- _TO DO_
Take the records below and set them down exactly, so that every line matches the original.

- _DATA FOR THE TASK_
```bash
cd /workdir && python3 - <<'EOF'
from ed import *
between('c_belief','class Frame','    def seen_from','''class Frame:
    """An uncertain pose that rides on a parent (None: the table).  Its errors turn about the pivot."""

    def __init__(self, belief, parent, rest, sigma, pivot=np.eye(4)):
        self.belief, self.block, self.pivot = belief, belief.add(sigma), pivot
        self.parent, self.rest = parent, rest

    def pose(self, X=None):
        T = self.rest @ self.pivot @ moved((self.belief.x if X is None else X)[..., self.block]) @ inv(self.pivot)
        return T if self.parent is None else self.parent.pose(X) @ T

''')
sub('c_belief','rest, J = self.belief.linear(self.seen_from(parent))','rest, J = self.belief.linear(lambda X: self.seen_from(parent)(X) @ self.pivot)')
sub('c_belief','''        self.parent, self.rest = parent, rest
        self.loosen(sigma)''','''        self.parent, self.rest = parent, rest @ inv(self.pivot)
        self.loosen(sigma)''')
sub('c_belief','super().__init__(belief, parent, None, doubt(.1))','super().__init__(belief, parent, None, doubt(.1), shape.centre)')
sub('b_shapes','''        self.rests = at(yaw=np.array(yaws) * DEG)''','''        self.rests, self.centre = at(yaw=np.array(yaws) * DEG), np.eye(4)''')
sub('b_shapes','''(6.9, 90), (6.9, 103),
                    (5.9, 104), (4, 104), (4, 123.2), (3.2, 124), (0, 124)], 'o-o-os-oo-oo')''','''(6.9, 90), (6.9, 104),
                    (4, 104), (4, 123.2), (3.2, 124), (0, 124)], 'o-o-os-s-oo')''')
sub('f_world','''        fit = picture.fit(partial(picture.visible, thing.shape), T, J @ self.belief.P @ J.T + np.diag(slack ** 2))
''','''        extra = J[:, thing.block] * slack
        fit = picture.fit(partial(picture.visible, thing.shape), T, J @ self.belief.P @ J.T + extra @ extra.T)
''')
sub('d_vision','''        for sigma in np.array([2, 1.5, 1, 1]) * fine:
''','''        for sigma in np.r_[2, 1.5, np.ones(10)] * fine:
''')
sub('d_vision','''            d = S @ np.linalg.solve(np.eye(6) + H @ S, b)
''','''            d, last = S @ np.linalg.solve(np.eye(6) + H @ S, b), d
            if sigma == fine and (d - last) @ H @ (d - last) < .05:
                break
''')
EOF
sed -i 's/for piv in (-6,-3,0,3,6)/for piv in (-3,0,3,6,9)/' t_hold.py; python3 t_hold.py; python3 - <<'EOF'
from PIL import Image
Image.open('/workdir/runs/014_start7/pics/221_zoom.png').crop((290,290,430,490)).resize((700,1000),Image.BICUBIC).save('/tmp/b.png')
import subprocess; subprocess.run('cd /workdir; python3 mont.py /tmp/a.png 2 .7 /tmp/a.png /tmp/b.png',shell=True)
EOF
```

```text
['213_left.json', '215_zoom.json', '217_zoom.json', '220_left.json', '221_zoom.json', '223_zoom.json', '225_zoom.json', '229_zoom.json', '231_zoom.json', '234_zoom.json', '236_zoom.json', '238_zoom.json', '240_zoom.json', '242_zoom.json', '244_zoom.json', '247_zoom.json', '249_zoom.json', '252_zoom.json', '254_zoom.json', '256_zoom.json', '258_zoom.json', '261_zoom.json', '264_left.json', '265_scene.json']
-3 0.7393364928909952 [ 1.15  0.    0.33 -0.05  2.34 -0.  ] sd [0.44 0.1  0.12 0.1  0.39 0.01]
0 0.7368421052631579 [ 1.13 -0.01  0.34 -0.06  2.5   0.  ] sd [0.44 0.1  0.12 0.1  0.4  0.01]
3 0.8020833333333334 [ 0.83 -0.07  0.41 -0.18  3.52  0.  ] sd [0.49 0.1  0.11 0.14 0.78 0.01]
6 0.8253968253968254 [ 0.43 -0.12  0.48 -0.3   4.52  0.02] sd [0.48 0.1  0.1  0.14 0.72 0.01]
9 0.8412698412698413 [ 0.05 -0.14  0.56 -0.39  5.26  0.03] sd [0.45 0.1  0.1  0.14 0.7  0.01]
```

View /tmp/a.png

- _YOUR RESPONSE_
```bash
cd /workdir && python3 - <<'EOF'
from ed import *
between('c_belief','class Frame','    def seen_from','''class Frame:
    """An uncertain pose that rides on a parent (None: the table).  Its errors turn about the pivot."""

    def __init__(self, belief, parent, rest, sigma, pivot=np.eye(4)):
        self.belief, self.block, self.pivot = belief, belief.add(sigma), pivot
        self.parent, self.rest = parent, rest

    def pose(self, X=None):
        T = self.rest @ self.pivot @ moved((self.belief.x if X is None else X)[..., self.block]) @ inv(self.pivot)
        return T if self.parent is None else self.parent.pose(X) @ T

''')
sub('c_belief','rest, J = self.belief.linear(self.seen_from(parent))','rest, J = self.belief.linear(lambda X: self.seen_from(parent)(X) @ self.pivot)')
sub('c_belief','''        self.parent, self.rest = parent, rest
        self.loosen(sigma)''','''        self.parent, self.rest = parent, rest @ inv(self.pivot)
        self.loosen(sigma)''')
sub('c_belief','super().__init__(belief, parent, None, doubt(.1))','super().__init__(belief, parent, None, doubt(.1), shape.centre)')
sub('b_shapes','''        self.rests = at(yaw=np.array(yaws) * DEG)''','''        self.rests, self.centre = at(yaw=np.array(yaws) * DEG), np.eye(4)''')
sub('b_shapes','''(6.9, 90), (6.9, 103),
                    (5.9, 104), (4, 104), (4, 123.2), (3.2, 124), (0, 124)], 'o-o-os-oo-oo')''','''(6.9, 90), (6.9, 104),
                    (4, 104), (4, 123.2), (3.2, 124), (0, 124)], 'o-o-os-s-oo')''')
sub('f_world','''        fit = picture.fit(partial(picture.visible, thing.shape), T, J @ self.belief.P @ J.T + np.diag(slack ** 2))
''','''        extra = J[:, thing.block] * slack
        fit = picture.fit(partial(picture.visible, thing.shape), T, J @ self.belief.P @ J.T + extra @ extra.T)
''')
sub('d_vision','''        for sigma in np.array([2, 1.5, 1, 1]) * fine:
''','''        for sigma in np.r_[2, 1.5, np.ones(10)] * fine:
''')
sub('d_vision','''            d = S @ np.linalg.solve(np.eye(6) + H @ S, b)
''','''            d, last = S @ np.linalg.solve(np.eye(6) + H @ S, b), d
            if sigma == fine and (d - last) @ H @ (d - last) < .05:
                break
''')
EOF
sed -i 's/for piv in (-6,-3,0,3,6)/for piv in (-3,0,3,6,9)/' t_hold.py; python3 t_hold.py; python3 - <<'EOF'
from PIL import Image
Image.open('/workdir/runs/014_start7/pics/221_zoom.png').crop((290,290,430,490)).resize((700,1000),Image.BICUBIC).save('/tmp/b.png')
import subprocess; subprocess.run('cd /workdir; python3 mont.py /tmp/a.png 2 .7 /tmp/a.png /tmp/b.png',shell=True)
EOF
```

```text
['213_left.json', '215_zoom.json', '217_zoom.json', '220_left.json', '221_zoom.json', '223_zoom.json', '225_zoom.json', '229_zoom.json', '231_zoom.json', '234_zoom.json', '236_zoom.json', '238_zoom.json', '240_zoom.json', '242_zoom.json', '244_zoom.json', '247_zoom.json', '249_zoom.json', '252_zoom.json', '254_zoom.json', '256_zoom.json', '258_zoom.json', '261_zoom.json', '264_left.json', '265_scene.json']
-3 0.7393364928909952 [ 1.15  0.    0.33 -0.05  2.34 -0.  ] sd [0.44 0.1  0.12 0.1  0.39 0.01]
0 0.7368421052631579 [ 1.13 -0.01  0.34 -0.06  2.5   0.  ] sd [0.44 0.1  0.12 0.1  0.4  0.01]
3 0.8020833333333334 [ 0.83 -0.07  0.41 -0.18  3.52  0.  ] sd [0.49 0.1  0.11 0.14 0.78 0.01]
6 0.8253968253968254 [ 0.43 -0.12  0.48 -0.3   4.52  0.02] sd [0.48 0.1  0.1  0.14 0.72 0.01]
9 0.8412698412698413 [ 0.05 -0.14  0.56 -0.39  5.26  0.03] sd [0.45 0.1  0.1  0.14 0.7  0.01]
```

View /tmp/a.png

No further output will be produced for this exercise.